Andy was both a lifelong athlete and avid sports fan. He played high school football, attended college on a cross country scholarship, and coached the swim team in Garrett Park. He was a long-distance runner for years (completing the JFK 50 Miler) and played competitive tennis most of his life. He was an enthusiastic traveler and loved the outdoors, often happiest on his weekends at Maryland’s Eastern Shore, gardening, exploring local waterways in his pontoon boat, and mixing gin and tonics for family and friends. Andy loved music (opera, bluegrass, folk, and classical), and poetry, which he paid several generations of young children to memorize and which he quoted with regularity.
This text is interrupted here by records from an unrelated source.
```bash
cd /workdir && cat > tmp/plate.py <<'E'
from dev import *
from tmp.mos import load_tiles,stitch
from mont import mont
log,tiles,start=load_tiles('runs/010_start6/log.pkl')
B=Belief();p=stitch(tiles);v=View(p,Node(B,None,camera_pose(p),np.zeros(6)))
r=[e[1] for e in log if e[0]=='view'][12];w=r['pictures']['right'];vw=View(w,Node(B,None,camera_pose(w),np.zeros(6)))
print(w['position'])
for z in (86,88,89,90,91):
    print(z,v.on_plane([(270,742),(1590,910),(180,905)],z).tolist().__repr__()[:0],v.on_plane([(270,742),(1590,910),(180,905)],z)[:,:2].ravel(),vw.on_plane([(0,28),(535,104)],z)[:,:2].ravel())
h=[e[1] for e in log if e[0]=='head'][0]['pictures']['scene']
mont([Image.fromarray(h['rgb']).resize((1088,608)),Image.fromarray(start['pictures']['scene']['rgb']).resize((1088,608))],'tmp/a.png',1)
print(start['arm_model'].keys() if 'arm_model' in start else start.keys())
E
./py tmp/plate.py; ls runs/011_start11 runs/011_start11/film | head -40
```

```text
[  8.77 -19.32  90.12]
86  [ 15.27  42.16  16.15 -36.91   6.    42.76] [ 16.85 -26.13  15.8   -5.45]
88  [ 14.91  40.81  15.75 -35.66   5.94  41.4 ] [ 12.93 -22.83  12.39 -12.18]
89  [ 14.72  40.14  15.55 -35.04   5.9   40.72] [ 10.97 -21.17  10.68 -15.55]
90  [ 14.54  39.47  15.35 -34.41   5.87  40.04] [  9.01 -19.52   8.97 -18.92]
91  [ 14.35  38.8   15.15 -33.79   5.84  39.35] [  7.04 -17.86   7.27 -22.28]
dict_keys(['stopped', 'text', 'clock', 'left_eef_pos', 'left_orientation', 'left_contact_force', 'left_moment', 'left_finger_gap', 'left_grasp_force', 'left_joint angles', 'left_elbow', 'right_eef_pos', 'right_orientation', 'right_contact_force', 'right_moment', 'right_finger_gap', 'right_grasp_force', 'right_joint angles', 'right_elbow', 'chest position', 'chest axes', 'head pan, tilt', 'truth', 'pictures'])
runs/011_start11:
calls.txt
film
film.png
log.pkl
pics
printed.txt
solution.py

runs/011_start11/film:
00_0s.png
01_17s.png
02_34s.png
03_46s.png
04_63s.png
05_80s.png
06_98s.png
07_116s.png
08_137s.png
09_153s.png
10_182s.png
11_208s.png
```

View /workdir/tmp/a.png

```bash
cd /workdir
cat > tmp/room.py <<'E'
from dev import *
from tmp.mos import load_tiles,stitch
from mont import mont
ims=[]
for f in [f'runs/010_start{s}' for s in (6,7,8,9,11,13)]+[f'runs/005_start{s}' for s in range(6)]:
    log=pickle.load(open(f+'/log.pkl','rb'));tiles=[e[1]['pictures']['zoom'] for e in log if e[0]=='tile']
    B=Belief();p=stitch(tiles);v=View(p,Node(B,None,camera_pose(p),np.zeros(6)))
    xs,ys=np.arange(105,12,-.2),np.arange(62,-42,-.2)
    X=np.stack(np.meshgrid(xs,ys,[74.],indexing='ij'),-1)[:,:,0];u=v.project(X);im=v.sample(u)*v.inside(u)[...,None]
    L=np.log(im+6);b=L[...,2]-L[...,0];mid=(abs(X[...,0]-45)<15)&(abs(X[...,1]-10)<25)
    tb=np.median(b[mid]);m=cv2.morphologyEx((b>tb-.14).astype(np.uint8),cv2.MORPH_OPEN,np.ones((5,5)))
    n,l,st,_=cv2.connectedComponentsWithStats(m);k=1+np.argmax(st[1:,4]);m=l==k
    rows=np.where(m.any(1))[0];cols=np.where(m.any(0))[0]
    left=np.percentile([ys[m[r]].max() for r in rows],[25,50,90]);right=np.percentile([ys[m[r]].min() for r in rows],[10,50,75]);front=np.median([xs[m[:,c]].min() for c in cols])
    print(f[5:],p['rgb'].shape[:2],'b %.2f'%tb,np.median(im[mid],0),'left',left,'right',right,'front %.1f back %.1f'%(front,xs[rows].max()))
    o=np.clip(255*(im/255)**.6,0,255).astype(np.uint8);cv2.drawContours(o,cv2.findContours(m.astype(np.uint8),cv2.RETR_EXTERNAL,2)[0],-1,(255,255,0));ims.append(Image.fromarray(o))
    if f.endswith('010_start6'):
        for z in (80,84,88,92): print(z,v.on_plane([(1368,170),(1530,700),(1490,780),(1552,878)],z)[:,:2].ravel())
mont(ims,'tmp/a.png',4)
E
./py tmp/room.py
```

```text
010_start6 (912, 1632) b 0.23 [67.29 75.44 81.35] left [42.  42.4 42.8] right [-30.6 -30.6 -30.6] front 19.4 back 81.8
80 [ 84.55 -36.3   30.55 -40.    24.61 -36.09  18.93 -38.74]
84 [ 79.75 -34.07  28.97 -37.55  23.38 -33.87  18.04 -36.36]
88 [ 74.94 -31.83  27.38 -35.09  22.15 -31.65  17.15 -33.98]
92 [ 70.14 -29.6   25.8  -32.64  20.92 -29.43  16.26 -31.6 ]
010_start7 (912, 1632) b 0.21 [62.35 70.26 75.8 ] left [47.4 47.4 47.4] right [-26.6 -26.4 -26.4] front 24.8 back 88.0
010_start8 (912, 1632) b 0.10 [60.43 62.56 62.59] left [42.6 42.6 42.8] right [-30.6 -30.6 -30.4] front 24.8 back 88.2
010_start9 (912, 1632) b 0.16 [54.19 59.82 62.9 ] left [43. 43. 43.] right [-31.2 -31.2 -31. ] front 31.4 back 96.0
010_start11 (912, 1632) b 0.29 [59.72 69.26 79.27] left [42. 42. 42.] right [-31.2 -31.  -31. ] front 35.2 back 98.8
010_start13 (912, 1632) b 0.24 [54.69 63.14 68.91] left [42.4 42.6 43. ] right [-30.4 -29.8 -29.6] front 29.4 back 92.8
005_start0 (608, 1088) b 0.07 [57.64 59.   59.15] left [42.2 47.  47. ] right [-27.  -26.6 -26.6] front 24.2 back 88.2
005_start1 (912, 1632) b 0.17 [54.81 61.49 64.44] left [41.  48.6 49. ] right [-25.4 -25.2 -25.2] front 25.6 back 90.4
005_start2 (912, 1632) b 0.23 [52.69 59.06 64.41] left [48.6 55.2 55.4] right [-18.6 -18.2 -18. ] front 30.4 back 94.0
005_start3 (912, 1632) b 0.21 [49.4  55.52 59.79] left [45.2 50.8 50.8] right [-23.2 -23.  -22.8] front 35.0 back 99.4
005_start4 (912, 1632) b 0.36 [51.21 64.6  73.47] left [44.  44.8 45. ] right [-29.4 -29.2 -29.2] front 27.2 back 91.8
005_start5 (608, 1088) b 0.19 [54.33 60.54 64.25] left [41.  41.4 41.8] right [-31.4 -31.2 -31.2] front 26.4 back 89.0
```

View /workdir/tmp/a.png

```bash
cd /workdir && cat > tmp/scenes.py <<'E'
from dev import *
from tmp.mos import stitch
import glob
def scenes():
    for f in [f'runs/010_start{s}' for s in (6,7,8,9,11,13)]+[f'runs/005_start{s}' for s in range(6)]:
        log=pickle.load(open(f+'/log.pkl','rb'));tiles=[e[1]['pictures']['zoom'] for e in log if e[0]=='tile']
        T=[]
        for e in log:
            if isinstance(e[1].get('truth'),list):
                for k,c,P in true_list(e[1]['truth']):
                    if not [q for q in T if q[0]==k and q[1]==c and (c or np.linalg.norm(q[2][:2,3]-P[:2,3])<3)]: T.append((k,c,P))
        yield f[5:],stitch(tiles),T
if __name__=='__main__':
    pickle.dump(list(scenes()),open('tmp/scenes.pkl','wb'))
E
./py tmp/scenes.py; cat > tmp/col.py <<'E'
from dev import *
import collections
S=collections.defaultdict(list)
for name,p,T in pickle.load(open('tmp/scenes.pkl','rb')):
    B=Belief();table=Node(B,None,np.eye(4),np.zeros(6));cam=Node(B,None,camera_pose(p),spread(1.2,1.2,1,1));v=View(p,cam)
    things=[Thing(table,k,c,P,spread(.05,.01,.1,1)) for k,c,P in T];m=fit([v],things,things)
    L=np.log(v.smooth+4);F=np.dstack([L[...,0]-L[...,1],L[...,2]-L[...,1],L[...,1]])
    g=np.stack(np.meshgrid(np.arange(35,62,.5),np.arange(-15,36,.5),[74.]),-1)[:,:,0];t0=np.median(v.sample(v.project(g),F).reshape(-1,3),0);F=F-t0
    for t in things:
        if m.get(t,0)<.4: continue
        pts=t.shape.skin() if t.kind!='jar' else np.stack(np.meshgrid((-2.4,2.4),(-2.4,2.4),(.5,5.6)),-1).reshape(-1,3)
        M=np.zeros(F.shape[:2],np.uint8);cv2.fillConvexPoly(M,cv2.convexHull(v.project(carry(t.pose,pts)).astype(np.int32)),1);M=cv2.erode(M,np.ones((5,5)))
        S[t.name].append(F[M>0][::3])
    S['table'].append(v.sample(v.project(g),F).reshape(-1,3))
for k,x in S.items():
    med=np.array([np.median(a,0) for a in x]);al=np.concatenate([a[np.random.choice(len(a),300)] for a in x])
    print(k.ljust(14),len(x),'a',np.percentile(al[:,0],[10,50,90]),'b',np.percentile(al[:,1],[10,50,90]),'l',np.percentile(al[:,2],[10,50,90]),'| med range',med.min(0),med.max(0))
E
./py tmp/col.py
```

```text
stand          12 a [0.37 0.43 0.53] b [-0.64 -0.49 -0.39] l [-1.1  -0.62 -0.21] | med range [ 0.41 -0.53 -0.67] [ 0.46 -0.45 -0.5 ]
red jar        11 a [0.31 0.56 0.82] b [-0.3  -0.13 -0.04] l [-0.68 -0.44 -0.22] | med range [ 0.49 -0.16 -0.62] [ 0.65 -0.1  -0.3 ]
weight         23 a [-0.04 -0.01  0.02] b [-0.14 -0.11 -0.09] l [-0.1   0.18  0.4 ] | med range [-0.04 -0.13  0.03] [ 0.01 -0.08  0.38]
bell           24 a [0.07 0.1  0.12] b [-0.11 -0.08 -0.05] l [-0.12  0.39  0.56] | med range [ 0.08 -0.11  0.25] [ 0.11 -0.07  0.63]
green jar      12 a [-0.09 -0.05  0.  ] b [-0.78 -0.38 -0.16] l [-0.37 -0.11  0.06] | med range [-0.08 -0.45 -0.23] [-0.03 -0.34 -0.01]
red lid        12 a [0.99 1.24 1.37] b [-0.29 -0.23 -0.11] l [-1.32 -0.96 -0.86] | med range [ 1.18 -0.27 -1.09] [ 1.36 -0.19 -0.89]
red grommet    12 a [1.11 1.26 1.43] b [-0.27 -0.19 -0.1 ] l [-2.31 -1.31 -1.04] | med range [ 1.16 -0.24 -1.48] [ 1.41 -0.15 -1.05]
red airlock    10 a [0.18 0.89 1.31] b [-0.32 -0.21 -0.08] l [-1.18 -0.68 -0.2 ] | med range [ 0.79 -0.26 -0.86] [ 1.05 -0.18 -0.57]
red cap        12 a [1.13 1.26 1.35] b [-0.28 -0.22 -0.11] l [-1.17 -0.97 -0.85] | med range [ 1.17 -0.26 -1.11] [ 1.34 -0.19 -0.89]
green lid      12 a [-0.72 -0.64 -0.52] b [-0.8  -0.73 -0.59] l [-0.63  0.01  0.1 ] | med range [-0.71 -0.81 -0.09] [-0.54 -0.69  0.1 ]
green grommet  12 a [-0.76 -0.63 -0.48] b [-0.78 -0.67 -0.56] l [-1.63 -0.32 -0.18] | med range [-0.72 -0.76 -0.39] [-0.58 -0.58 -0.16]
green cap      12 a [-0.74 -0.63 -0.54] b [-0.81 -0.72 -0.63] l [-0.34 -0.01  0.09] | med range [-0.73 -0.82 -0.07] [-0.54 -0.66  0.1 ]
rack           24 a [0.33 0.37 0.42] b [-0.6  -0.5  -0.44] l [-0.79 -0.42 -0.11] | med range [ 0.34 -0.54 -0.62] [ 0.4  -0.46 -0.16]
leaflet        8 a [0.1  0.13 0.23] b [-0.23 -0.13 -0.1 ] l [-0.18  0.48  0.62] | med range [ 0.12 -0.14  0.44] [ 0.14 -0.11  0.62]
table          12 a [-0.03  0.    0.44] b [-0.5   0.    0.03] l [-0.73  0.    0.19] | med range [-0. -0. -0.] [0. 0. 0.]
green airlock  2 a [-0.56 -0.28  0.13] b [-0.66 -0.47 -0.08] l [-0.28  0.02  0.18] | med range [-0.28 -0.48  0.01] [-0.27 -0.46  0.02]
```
He was committed to progressive causes and delighted in the political process, believing that healthy disagreement was part of the discourse. He relished a good debate and never shied away from confrontations. Family dinners were infused with this spirit, and friends and colleagues (including those he assembled for regular political discussions) always knew the conversation would be lively.
He believed that a society should be judged by how we treated the least among us, exhorting his children, his clerks, his staff, and his friends to remember our shared commitment to one another and the importance of the social contract. He was a New Deal Democrat, believing that government was a critical tool for improving individuals and communities. He left this world a more just place than he found it, as an early champion of integration, an active supporter of equal opportunities for women, an opponent of the death penalty, and an advocate for the most disadvantaged.
His enthusiasm for life, the law, and his family are what defined him. Andy’s children expressed a deep gratitude to his companion, Kathy Parker, for her devoted support and the richness she brought to his life, and to theirs. He will be profoundly missed.
Andy was preceded in death by his parents, his sister-in-law Margaret Smith Sonner, his wife Sandra, and his brother, White Sonner. He is survived by his brothers Alan Sonner and Steve (Kathy) Sonner, his six children, Mary (Kent Bloomstrand) Costello of Shepherdstown, WV; John (Karen Kelly) Sonner of Boxboro, MA; Ken (Sonia Garcia) Sonner of Rockville, MD; Molly Andolina of Oak Park, IL; Timothy Sonner of Rockville, MD; and Teddy (Rosie Wells) Sonner of Washington, DC. He was beloved grandfather to 11 grandchildren (Ken, Bobbie, Andy, Anthony, Maggie, Katherine, David, Mary, Liam, Owen, and Mandy), six great grandchildren, five nieces, three nephews and their many children.
In lieu of flowers, the family requests contributions to the Andrew L. Sonner Memorial Scholarship Fund at the Washington College of Law. A celebration of life ceremony will be held on Friday, October 25th at 11:00 a.m. at the F. Scott Fitzgerald Theatre at the Rockville Civic Center, 603 Edmonston Drive, Rockville, MD. A reception will follow the service.